I finished watching Yatagarasu in the summer, and while the last arc wasn't quite up to the same standard as the main one, it was still the best thing I watched this year, and I am about to become very tiresome by recommending it absolutely anywhere someone implies that they might be interested in Hugo recommendations.

I also watched season 2 of Oshi no Ko, which is mostly about Aqua acting in the stage play adaptation of a shōnen manga. It was good, it left me wanting more of the story, but on a week-to-week basis it felt like it had absorbed a little too much of the shōnen aesthetic. The run of episodes covering opening night probably took longer in total than the actual play would have, much like shōnen battles that can take five episodes to cover 5 minutes.

I also watched 3 or 4 episodes of Bye Bye Earth before losing interest.

In the fall, I caught the beginning of the latest season of Re:Zero, and it seemed fine, and I believe I'll go back and watch the rest of it sometime soon. And in late December, I tried Dan Da Dan before noping out after episode 2.

Dan Da Dan makes an interesting contrast with Undead Unluck. They're both shōnen manga adaptations which both came with a reputation of getting good after a rough start, they both start with a male and female hero being thrown together in immediate peril and forced to work out how to make their powers work together while shouting a lot and enduring a bit of forced intimacy.

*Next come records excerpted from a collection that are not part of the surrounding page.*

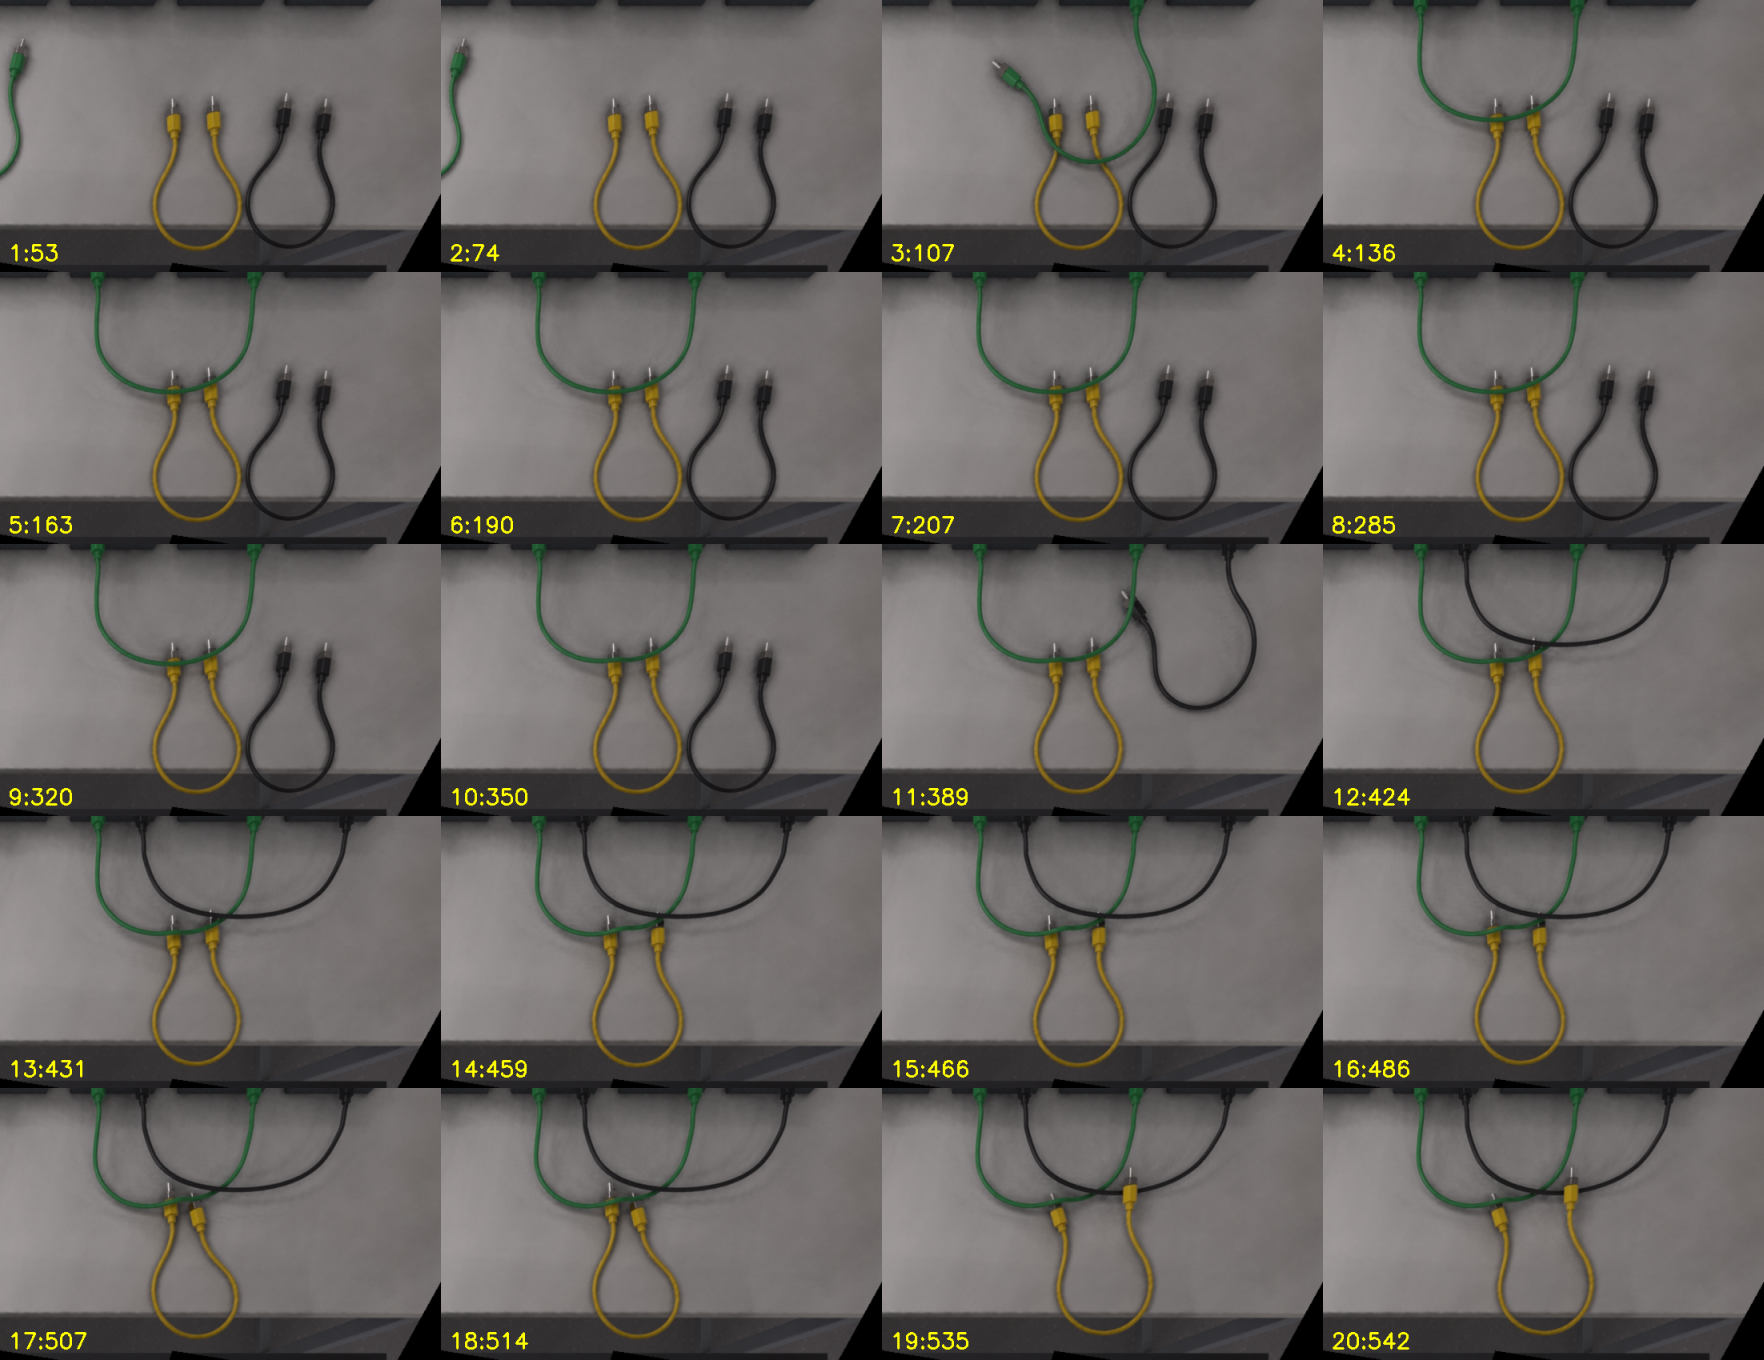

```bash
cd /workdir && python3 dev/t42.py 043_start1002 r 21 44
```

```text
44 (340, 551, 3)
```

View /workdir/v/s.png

But one of the reasons I stuck with Undead Unluck was that I was immediately ready to root for Fūko, whereas I don't like either of the leads in Dan Da Dan at all. Also, while some awkwardness between the characters in Undead Unluck is a side effect of Fūko's power working best with direct skin contact, Dan Da Dan is just obsessed with naughty bits and with subjecting its female lead to creep-o-vision camera angles. So no thank you.

My overall top pick for the year is Yatagarasu, as I said, and if I had to round it out to a top 5, I'd add Undead Unluck, Astro Note (shout-out to this review at The Glorio Blog which pointed out there was more going on than met the eye, without which I might not have gone back for episode 2), Oshi no Ko S2, and Train to the End of the World.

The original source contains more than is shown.